Lesson 29: Joining tables using UNION joins.

By Alan Hylands — 3 minute read

Stacking them up.

While the other joins we've looked at are used to link two tables sideways, the UNION join allows us to combine them by setting one table on top of another.

We use our trusty old friend, the SQL SELECT statement, to pull two recordsets from the tables and use UNION to do the “setting on top of”.

A few ground rules for UNION joins.

The two tables need to follow these rules however:

  • Each SELECT statement MUST have the same number of output columns.

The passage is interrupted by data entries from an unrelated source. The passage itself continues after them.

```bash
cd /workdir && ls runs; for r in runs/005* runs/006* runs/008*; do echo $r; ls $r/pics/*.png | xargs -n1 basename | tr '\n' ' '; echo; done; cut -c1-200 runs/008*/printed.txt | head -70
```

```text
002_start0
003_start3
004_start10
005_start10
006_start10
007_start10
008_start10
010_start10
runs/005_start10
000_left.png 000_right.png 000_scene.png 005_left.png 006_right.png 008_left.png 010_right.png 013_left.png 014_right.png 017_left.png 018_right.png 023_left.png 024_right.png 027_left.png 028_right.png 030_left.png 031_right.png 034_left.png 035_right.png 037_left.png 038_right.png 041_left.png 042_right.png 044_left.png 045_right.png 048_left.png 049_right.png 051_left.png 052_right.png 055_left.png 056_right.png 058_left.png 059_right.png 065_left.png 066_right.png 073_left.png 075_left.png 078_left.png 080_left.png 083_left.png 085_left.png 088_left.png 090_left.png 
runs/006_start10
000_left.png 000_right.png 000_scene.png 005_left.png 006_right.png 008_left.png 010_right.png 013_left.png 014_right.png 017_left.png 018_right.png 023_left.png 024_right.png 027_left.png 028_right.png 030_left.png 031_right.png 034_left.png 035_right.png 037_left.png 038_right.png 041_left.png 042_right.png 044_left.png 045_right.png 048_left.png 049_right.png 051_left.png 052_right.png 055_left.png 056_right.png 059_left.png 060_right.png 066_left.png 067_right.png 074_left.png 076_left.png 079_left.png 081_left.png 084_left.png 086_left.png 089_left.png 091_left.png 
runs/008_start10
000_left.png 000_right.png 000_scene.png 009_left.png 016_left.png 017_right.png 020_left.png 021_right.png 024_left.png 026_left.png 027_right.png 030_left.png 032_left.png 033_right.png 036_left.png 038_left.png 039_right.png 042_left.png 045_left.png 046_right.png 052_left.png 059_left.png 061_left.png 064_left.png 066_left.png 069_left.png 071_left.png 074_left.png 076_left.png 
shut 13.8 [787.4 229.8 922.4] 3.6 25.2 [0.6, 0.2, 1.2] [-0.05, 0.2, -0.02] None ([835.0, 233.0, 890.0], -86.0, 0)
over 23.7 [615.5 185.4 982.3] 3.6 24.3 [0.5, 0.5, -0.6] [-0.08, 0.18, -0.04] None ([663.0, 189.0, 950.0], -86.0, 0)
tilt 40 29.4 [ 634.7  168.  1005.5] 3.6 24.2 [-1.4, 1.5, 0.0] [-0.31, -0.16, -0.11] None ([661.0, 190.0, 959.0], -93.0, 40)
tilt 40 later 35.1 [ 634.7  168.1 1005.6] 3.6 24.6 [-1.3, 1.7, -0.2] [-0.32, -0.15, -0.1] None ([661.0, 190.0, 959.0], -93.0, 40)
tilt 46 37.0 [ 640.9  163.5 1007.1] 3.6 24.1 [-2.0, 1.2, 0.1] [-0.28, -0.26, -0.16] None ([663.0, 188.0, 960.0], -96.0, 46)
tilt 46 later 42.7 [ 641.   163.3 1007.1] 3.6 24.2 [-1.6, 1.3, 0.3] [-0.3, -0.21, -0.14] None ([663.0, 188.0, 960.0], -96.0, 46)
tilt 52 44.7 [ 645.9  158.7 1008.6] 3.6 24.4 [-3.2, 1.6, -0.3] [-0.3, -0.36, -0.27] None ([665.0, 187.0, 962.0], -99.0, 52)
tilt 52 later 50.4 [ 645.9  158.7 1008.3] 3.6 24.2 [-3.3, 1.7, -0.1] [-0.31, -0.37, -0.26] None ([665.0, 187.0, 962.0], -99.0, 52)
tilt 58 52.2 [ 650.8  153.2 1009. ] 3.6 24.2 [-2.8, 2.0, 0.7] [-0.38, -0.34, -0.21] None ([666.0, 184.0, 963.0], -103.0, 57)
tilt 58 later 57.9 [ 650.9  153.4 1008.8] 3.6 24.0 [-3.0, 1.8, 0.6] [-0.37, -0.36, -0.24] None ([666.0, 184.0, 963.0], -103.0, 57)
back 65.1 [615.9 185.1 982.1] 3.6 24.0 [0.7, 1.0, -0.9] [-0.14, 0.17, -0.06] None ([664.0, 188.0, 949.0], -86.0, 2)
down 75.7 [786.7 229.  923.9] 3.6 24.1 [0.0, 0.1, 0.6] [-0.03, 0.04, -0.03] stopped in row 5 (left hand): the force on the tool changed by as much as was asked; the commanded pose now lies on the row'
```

You can’t SELECT a, b FROM TABLE 1 and only SELECT a FROM TABLE2.
  • The datatypes in the columns have to be the same. Can’t have a text string column from one table and a column of numbers from another.
  • The columns in both SELECT statements have to be in the same order. Don’t have SELECT colA, colB in the first SELECT then SELECT colB, colA in the second.

The UNION join will then stack both datasets together and remove any duplicates rows.

Let's see an example.

First the data tables, our trusty Cities table:

CityIDCityNameCountryID
1NEW YORK1
2LONDON2
3MELBOURNE4
4PARIS5
5ROME

And a table of cities that have held multiple Summer Olympic Games. We’ll call it Olympics:

CityName
LONDON
TOKYO
LOS ANGELES
PARIS
ATHENS

Our SQL code for this UNION join would be:

SELECT CityName from Cities 
UNION
SELECT CityName FROM Olympics;

And the output:

CityName
NEW YORK
LONDON
MELBOURNE
PARIS
ROME
TOKYO
LOS ANGELES
ATHENS

You’ll notice that London and Paris appear in both tables but our UNION join removes the duplicate entries.

Another variation is to use UNION ALL.

While UNION removes duplicates from it’s output, UNION ALL doesn’t. So if the record exists in the first SELECT statement and the second, they will both appear in your results. Just be careful there if you need to watch out for de-duplication.

UNION ALL SQL code looks like this:

SELECT CityName from Cities 
UNION ALL
SELECT CityName FROM Olympics;

And our example output (now also including our duplicates) looks like this:

CityName
NEW YORK
LONDON
MELBOURNE
PARIS
ROME
LONDON
TOKYO
LOS ANGELES
PARIS
ATHENS

London and Paris are back in there twice along with all of the other cities in both our Cities table and our Olympics table.

Quiz Time.

The Question.

Ignore the terrible database design but we have two tables - one has actors who appeared in the Captain America: Civil War movie and another table containing a list of actors who appeared in the Avengers: Endgame movie.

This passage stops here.